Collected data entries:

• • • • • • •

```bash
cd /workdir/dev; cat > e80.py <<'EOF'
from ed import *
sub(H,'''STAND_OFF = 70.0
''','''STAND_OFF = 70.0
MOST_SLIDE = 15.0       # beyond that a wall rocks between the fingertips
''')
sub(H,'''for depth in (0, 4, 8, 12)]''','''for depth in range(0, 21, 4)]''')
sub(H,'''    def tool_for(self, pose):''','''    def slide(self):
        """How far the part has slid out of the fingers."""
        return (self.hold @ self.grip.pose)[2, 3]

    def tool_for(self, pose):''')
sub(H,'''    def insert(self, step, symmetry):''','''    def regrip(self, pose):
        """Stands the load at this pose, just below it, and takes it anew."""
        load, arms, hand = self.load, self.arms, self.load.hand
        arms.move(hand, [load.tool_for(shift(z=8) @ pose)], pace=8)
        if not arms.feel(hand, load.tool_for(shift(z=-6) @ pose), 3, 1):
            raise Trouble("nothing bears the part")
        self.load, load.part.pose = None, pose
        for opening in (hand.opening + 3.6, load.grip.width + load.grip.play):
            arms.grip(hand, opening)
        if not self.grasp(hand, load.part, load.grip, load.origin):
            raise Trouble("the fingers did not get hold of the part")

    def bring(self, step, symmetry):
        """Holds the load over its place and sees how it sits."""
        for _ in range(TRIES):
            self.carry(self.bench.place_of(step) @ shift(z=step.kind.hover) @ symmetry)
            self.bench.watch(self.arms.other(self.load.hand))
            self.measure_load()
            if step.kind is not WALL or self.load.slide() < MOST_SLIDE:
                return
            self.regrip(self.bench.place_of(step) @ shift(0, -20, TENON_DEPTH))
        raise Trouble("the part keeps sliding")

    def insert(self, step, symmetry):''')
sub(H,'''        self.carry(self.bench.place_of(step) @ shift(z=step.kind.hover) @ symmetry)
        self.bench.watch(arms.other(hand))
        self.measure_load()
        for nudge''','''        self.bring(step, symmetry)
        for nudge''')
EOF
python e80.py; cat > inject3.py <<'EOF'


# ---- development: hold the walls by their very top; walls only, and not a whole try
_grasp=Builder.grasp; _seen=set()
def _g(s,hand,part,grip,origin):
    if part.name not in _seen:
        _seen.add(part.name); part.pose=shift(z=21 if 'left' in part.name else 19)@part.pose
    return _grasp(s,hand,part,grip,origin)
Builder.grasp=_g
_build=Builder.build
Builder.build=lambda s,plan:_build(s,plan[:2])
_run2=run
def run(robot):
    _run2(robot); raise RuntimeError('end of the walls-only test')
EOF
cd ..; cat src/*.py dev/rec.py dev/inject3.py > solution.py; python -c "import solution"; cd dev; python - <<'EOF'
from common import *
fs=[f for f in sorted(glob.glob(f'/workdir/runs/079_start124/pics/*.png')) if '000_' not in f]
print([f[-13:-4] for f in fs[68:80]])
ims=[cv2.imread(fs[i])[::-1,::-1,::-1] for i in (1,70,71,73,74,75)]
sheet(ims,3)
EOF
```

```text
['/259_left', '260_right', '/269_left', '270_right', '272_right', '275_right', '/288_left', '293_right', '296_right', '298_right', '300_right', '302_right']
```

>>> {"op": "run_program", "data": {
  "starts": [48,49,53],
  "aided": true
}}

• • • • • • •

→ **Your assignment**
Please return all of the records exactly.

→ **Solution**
```bash
cd /workdir/dev; cat > e80.py <<'EOF'
from ed import *
sub(H,'''STAND_OFF = 70.0
''','''STAND_OFF = 70.0
MOST_SLIDE = 15.0       # beyond that a wall rocks between the fingertips
''')
sub(H,'''for depth in (0, 4, 8, 12)]''','''for depth in range(0, 21, 4)]''')
sub(H,'''    def tool_for(self, pose):''','''    def slide(self):
        """How far the part has slid out of the fingers."""
        return (self.hold @ self.grip.pose)[2, 3]

    def tool_for(self, pose):''')
sub(H,'''    def insert(self, step, symmetry):''','''    def regrip(self, pose):
        """Stands the load at this pose, just below it, and takes it anew."""
        load, arms, hand = self.load, self.arms, self.load.hand
        arms.move(hand, [load.tool_for(shift(z=8) @ pose)], pace=8)
        if not arms.feel(hand, load.tool_for(shift(z=-6) @ pose), 3, 1):
            raise Trouble("nothing bears the part")
        self.load, load.part.pose = None, pose
        for opening in (hand.opening + 3.6, load.grip.width + load.grip.play):
            arms.grip(hand, opening)
        if not self.grasp(hand, load.part, load.grip, load.origin):
            raise Trouble("the fingers did not get hold of the part")

    def bring(self, step, symmetry):
        """Holds the load over its place and sees how it sits."""
        for _ in range(TRIES):
            self.carry(self.bench.place_of(step) @ shift(z=step.kind.hover) @ symmetry)
            self.bench.watch(self.arms.other(self.load.hand))
            self.measure_load()
            if step.kind is not WALL or self.load.slide() < MOST_SLIDE:
                return
            self.regrip(self.bench.place_of(step) @ shift(0, -20, TENON_DEPTH))
        raise Trouble("the part keeps sliding")

    def insert(self, step, symmetry):''')
sub(H,'''        self.carry(self.bench.place_of(step) @ shift(z=step.kind.hover) @ symmetry)
        self.bench.watch(arms.other(hand))
        self.measure_load()
        for nudge''','''        self.bring(step, symmetry)
        for nudge''')
EOF
python e80.py; cat > inject3.py <<'EOF'


# ---- development: hold the walls by their very top; walls only, and not a whole try
_grasp=Builder.grasp; _seen=set()
def _g(s,hand,part,grip,origin):
    if part.name not in _seen:
        _seen.add(part.name); part.pose=shift(z=21 if 'left' in part.name else 19)@part.pose
    return _grasp(s,hand,part,grip,origin)
Builder.grasp=_g
_build=Builder.build
Builder.build=lambda s,plan:_build(s,plan[:2])
_run2=run
def run(robot):
    _run2(robot); raise RuntimeError('end of the walls-only test')
EOF
cd ..; cat src/*.py dev/rec.py dev/inject3.py > solution.py; python -c "import solution"; cd dev; python - <<'EOF'
from common import *
fs=[f for f in sorted(glob.glob(f'/workdir/runs/079_start124/pics/*.png')) if '000_' not in f]
print([f[-13:-4] for f in fs[68:80]])
ims=[cv2.imread(fs[i])[::-1,::-1,::-1] for i in (1,70,71,73,74,75)]
sheet(ims,3)
EOF
```

```text
['/259_left', '260_right', '/269_left', '270_right', '272_right', '275_right', '/288_left', '293_right', '296_right', '298_right', '300_right', '302_right']
```

>>> {"op": "run_program", "data": {
  "starts": [48,49,53],
  "aided": true
}}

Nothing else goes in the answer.